Situación crítica en La Adrada
En La Adrada, un pueblo de la provincia de Ávila, los residentes han estado enfrentándose a un devastador incendio forestal que ha puesto en grave riesgo su comunidad. Desde hace una semana, aproximadamente 60 vecinos se han organizado para combatir las llamas de manera improvisada, utilizando herramientas rudimentarias y sin el apoyo adecuado de los servicios de emergencia, con el objetivo de proteger su hogar.
Reacción de los ciudadanos ante el fuego
El ambiente en La Adrada es de desesperación y determinación. A su llegada, un equipo de EL MUNDO encontró un paisaje devastado, donde el humo y las cenizas han transformado la belleza natural en un panorama desolador. A pesar de la llegada de refuerzos, como un camión de la Fuerza Especial de Bomberos de Portugal y efectivos de la Unidad Militar de Emergencias, los vecinos continúan en primera línea de defensa, negándose a abandonar su hogar.

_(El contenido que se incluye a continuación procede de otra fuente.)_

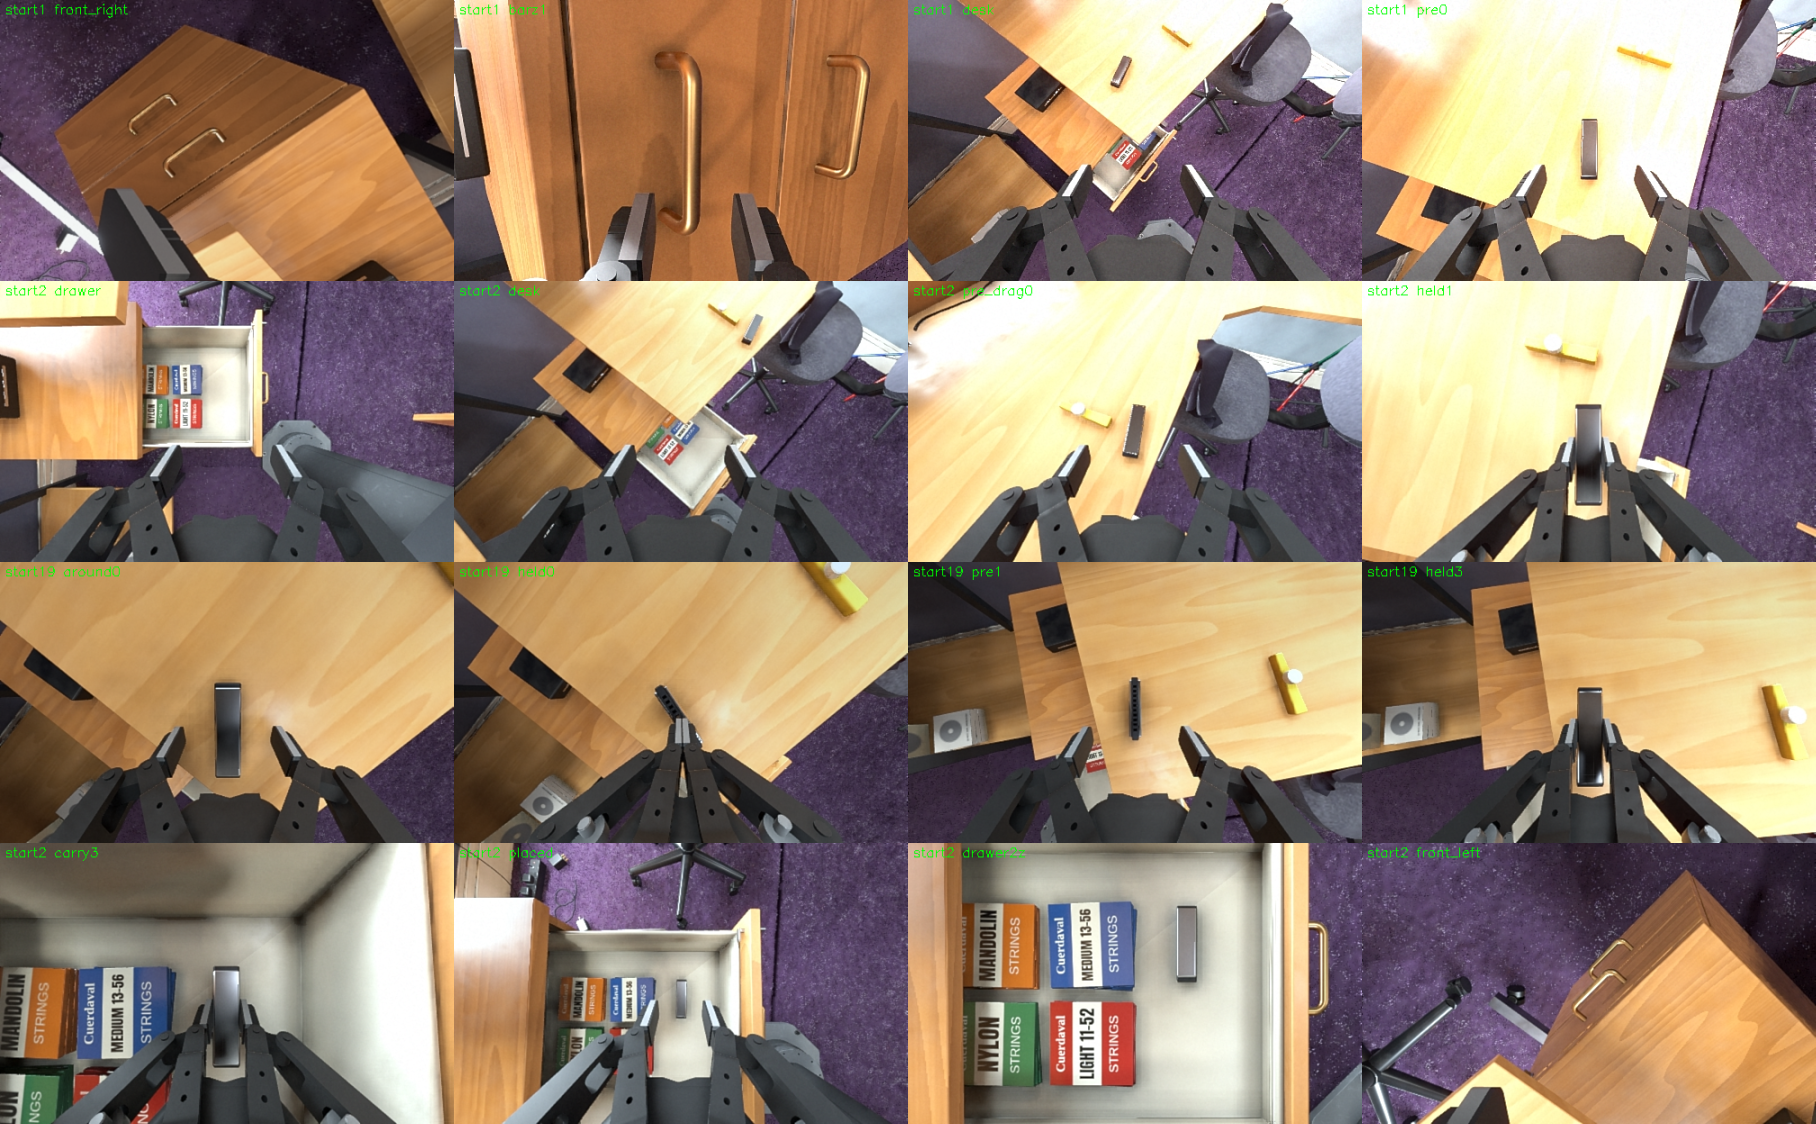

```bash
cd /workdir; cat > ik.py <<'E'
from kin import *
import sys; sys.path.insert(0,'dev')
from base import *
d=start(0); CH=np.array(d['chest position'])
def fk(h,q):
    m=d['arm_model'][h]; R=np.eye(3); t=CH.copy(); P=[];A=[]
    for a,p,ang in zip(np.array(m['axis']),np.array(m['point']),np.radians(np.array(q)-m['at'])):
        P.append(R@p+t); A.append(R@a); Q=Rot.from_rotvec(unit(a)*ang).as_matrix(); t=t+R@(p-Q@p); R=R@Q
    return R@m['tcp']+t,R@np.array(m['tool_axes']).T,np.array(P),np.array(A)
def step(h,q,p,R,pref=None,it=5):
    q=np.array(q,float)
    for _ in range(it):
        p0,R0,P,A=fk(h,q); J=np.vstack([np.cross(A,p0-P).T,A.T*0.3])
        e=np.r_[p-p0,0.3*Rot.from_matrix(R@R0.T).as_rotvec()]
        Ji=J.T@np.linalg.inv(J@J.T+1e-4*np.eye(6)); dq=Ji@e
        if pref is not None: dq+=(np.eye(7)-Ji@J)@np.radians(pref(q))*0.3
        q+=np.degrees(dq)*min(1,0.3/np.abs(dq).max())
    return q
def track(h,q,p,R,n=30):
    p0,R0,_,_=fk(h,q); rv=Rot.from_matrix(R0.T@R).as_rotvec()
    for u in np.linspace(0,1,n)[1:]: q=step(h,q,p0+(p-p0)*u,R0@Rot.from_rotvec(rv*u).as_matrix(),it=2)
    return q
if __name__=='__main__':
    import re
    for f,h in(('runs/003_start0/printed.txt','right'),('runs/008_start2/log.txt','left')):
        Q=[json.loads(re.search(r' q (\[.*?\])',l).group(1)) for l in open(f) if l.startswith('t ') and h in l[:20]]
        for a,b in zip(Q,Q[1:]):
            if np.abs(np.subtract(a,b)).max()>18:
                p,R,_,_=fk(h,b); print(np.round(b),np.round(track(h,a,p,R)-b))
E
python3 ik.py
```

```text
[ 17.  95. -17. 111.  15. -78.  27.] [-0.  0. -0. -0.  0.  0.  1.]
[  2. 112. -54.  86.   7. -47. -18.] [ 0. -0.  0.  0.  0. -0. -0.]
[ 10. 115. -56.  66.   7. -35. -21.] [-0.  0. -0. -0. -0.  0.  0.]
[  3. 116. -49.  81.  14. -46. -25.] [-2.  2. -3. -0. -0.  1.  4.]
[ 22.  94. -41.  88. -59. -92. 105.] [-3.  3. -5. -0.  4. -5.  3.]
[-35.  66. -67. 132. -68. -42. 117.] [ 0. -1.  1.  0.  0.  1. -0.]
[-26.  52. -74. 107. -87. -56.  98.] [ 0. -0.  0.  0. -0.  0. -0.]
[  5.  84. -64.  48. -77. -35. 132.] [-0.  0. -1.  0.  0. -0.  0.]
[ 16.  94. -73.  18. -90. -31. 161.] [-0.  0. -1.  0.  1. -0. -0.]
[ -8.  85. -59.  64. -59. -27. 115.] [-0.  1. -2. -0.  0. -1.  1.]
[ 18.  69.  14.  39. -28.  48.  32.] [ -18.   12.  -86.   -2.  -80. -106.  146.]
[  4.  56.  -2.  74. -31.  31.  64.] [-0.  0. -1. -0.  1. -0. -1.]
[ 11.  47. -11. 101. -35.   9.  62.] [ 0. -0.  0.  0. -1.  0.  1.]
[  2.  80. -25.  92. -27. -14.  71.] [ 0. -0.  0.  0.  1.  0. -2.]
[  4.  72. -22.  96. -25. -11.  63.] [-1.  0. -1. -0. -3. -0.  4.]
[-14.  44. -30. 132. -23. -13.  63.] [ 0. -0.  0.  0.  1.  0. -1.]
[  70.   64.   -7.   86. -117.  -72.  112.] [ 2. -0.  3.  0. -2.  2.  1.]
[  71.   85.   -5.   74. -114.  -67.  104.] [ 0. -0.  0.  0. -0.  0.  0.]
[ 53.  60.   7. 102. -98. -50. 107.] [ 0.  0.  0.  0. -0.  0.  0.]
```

Roberto Alcocer, propietario de un concesionario local, relata que durante tres días vieron cómo las llamas devoraban el paisaje sin la intervención de servicios de emergencia. Al momento de la evacuación, cerca de 200 personas se negaron a salir, formando grupos de trabajo a través de aplicaciones de mensajería para coordinar sus esfuerzos. «Nos saltamos todo a la torera para hacer cortafuegos entre los piornos y los pinares», comenta Alcocer, describiendo la difícil situación que enfrentaron.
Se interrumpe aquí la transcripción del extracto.